(Corinne had done very well- moving from being most bed-ridden and being in a wheelchair to being able to fly to California for a visit to relatives. A sudden and unexpected relapse, however, wiped much of her progress away. She was still more functional than but she’d begun experiencing some troubling neurological symptoms. Unfortunately there was a problem with publication that prevented comments from appearing. They will appear in Corinne’s next blog coming up shortly- Cort.)
Having ended my previous blog from my Aug 2012 visit stating that I was experiencing worsening neurological symptoms, I will now describe the ensuing trip to Incline Village, NV and my consult with Dr. Peterson regarding my condition.

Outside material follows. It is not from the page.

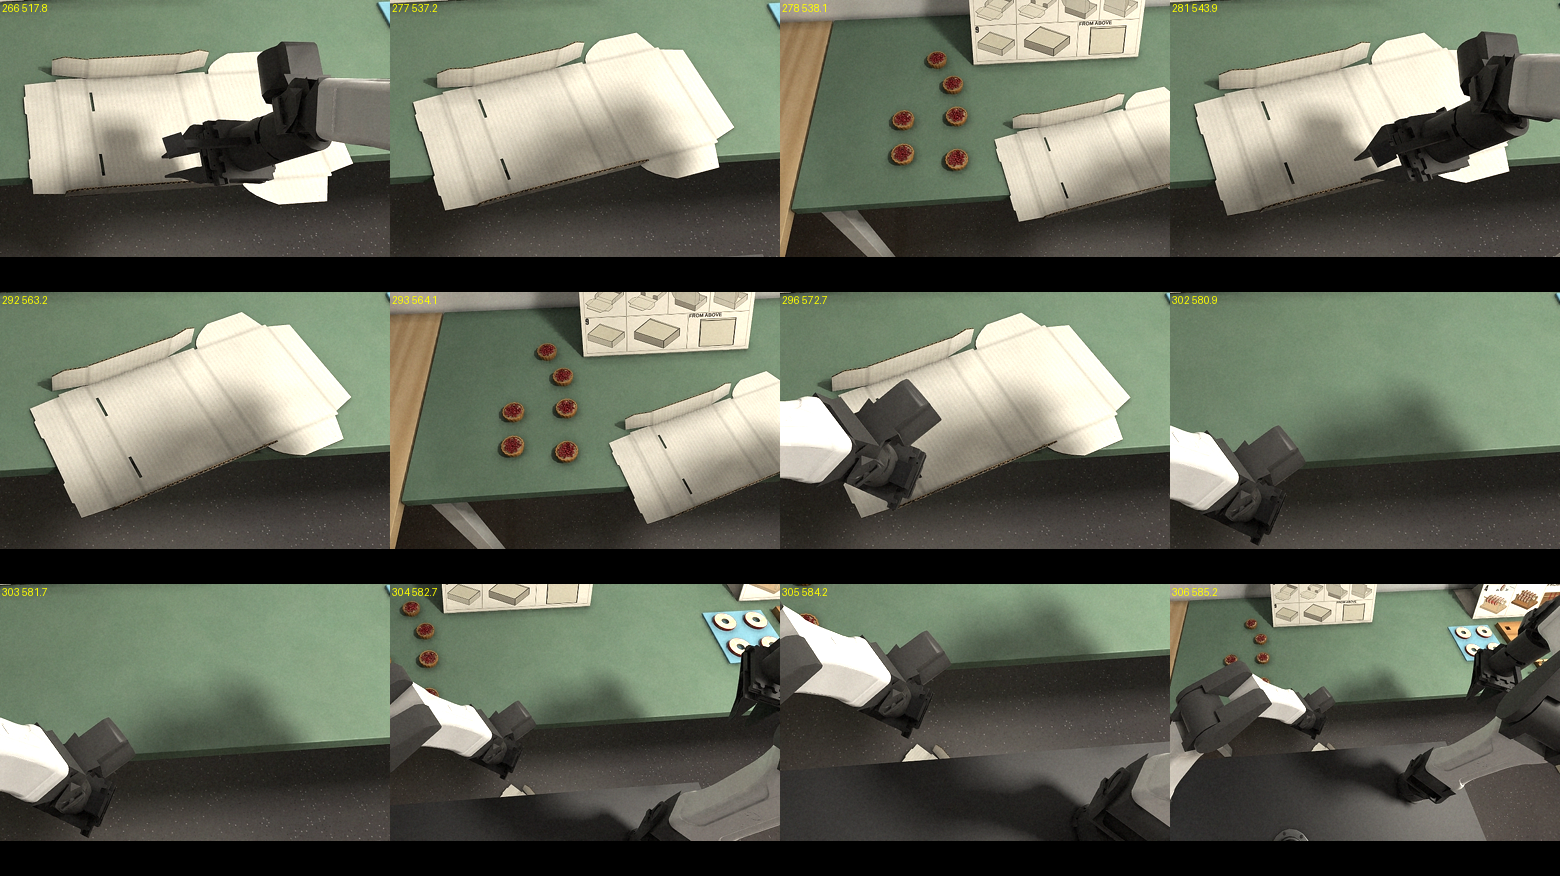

Because of the holidays and the difficulty for me to travel during those months, it has been six months since my last visit – longer than Dr. P would prefer. In the interim my local doctor had ordered a lumbar MRI because of my complaints of consistent bilateral lower extremity numbness, tingling, pins and needles along with the sensation of constriction and hypersensitivity. Those results came back negative.
The foot numbness had started over a year ago but now it was progressing up both legs and I had developed a pressure sensation in my mid-back, similar to being jabbed by a broom handle along with numbness and tingling in the last three fingers of both hands. The latter resulted in my local doc diagnosing me with ‘peripheral neuropathy’ and referring me to the local neurologist who was booked up for three months.
That would give me the opportunity to see Dr. Peterson first, which is exactly the way I wanted it…so off I went, flying there by myself even though I was struggling. In the meantime I had remained on the same protocol.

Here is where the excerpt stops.